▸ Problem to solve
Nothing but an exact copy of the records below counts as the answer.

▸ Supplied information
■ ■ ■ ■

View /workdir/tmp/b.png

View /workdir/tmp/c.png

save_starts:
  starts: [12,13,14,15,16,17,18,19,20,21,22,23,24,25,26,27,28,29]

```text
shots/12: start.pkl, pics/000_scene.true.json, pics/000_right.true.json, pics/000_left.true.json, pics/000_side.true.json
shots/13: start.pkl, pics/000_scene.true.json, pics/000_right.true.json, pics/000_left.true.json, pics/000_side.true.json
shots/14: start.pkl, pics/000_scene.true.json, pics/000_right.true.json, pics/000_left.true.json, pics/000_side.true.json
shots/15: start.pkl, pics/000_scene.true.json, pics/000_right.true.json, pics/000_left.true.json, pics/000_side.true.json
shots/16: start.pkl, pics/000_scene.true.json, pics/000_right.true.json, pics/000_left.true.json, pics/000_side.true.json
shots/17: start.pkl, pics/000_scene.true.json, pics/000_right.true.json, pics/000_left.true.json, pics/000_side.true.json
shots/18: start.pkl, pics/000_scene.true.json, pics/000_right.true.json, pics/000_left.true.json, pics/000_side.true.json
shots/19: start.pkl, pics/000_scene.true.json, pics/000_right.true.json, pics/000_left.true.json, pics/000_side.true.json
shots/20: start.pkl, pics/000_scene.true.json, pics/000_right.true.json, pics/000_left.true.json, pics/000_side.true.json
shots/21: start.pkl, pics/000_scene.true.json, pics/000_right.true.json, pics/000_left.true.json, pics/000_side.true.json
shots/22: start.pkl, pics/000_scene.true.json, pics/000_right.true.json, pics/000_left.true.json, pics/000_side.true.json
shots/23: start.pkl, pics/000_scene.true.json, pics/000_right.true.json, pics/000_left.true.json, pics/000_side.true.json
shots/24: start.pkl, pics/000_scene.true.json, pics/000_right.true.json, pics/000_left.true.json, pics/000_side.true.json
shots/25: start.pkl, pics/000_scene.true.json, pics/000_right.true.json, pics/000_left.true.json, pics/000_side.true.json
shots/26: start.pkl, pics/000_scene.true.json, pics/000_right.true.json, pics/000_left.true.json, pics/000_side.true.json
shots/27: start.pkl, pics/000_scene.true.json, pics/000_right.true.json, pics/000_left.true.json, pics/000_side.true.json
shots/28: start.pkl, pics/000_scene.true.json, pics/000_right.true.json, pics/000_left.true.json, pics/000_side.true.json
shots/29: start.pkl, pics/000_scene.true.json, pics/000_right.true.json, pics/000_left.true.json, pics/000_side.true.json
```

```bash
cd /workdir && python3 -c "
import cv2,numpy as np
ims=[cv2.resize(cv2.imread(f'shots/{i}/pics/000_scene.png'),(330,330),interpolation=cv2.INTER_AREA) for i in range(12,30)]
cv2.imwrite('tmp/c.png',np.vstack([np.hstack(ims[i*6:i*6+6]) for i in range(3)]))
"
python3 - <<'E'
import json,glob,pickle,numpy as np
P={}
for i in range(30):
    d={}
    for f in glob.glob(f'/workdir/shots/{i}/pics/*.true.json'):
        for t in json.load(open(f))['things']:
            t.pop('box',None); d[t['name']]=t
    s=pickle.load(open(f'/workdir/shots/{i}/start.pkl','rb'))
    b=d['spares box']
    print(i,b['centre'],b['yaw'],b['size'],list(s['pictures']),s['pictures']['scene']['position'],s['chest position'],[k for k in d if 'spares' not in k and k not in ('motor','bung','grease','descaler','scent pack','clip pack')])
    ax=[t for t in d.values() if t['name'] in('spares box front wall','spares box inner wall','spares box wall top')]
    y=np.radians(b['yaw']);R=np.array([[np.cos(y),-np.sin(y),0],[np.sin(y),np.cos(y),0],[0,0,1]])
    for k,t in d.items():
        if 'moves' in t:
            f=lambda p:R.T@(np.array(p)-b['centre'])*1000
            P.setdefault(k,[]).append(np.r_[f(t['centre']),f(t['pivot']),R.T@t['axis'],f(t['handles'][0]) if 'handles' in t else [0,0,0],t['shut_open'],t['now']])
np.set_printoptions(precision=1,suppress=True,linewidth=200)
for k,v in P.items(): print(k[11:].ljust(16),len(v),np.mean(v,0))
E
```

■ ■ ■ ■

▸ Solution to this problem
View /workdir/tmp/b.png

View /workdir/tmp/c.png

save_starts:
  starts: [12,13,14,15,16,17,18,19,20,21,22,23,24,25,26,27,28,29]

```text
shots/12: start.pkl, pics/000_scene.true.json, pics/000_right.true.json, pics/000_left.true.json, pics/000_side.true.json
shots/13: start.pkl, pics/000_scene.true.json, pics/000_right.true.json, pics/000_left.true.json, pics/000_side.true.json
shots/14: start.pkl, pics/000_scene.true.json, pics/000_right.true.json, pics/000_left.true.json, pics/000_side.true.json
shots/15: start.pkl, pics/000_scene.true.json, pics/000_right.true.json, pics/000_left.true.json, pics/000_side.true.json
shots/16: start.pkl, pics/000_scene.true.json, pics/000_right.true.json, pics/000_left.true.json, pics/000_side.true.json
shots/17: start.pkl, pics/000_scene.true.json, pics/000_right.true.json, pics/000_left.true.json, pics/000_side.true.json
shots/18: start.pkl, pics/000_scene.true.json, pics/000_right.true.json, pics/000_left.true.json, pics/000_side.true.json
shots/19: start.pkl, pics/000_scene.true.json, pics/000_right.true.json, pics/000_left.true.json, pics/000_side.true.json
shots/20: start.pkl, pics/000_scene.true.json, pics/000_right.true.json, pics/000_left.true.json, pics/000_side.true.json
shots/21: start.pkl, pics/000_scene.true.json, pics/000_right.true.json, pics/000_left.true.json, pics/000_side.true.json
shots/22: start.pkl, pics/000_scene.true.json, pics/000_right.true.json, pics/000_left.true.json, pics/000_side.true.json
shots/23: start.pkl, pics/000_scene.true.json, pics/000_right.true.json, pics/000_left.true.json, pics/000_side.true.json
shots/24: start.pkl, pics/000_scene.true.json, pics/000_right.true.json, pics/000_left.true.json, pics/000_side.true.json
shots/25: start.pkl, pics/000_scene.true.json, pics/000_right.true.json, pics/000_left.true.json, pics/000_side.true.json
shots/26: start.pkl, pics/000_scene.true.json, pics/000_right.true.json, pics/000_left.true.json, pics/000_side.true.json
shots/27: start.pkl, pics/000_scene.true.json, pics/000_right.true.json, pics/000_left.true.json, pics/000_side.true.json
shots/28: start.pkl, pics/000_scene.true.json, pics/000_right.true.json, pics/000_left.true.json, pics/000_side.true.json
shots/29: start.pkl, pics/000_scene.true.json, pics/000_right.true.json, pics/000_left.true.json, pics/000_side.true.json
```

```bash
cd /workdir && python3 -c "
import cv2,numpy as np
ims=[cv2.resize(cv2.imread(f'shots/{i}/pics/000_scene.png'),(330,330),interpolation=cv2.INTER_AREA) for i in range(12,30)]
cv2.imwrite('tmp/c.png',np.vstack([np.hstack(ims[i*6:i*6+6]) for i in range(3)]))
"
python3 - <<'E'
import json,glob,pickle,numpy as np
P={}
for i in range(30):
    d={}
    for f in glob.glob(f'/workdir/shots/{i}/pics/*.true.json'):
        for t in json.load(open(f))['things']:
            t.pop('box',None); d[t['name']]=t
    s=pickle.load(open(f'/workdir/shots/{i}/start.pkl','rb'))
    b=d['spares box']
    print(i,b['centre'],b['yaw'],b['size'],list(s['pictures']),s['pictures']['scene']['position'],s['chest position'],[k for k in d if 'spares' not in k and k not in ('motor','bung','grease','descaler','scent pack','clip pack')])
    ax=[t for t in d.values() if t['name'] in('spares box front wall','spares box inner wall','spares box wall top')]
    y=np.radians(b['yaw']);R=np.array([[np.cos(y),-np.sin(y),0],[np.sin(y),np.cos(y),0],[0,0,1]])
    for k,t in d.items():
        if 'moves' in t:
            f=lambda p:R.T@(np.array(p)-b['centre'])*1000
            P.setdefault(k,[]).append(np.r_[f(t['centre']),f(t['pivot']),R.T@t['axis'],f(t['handles'][0]) if 'handles' in t else [0,0,0],t['shut_open'],t['now']])
np.set_printoptions(precision=1,suppress=True,linewidth=200)
for k,v in P.items(): print(k[11:].ljust(16),len(v),np.mean(v,0))
E
```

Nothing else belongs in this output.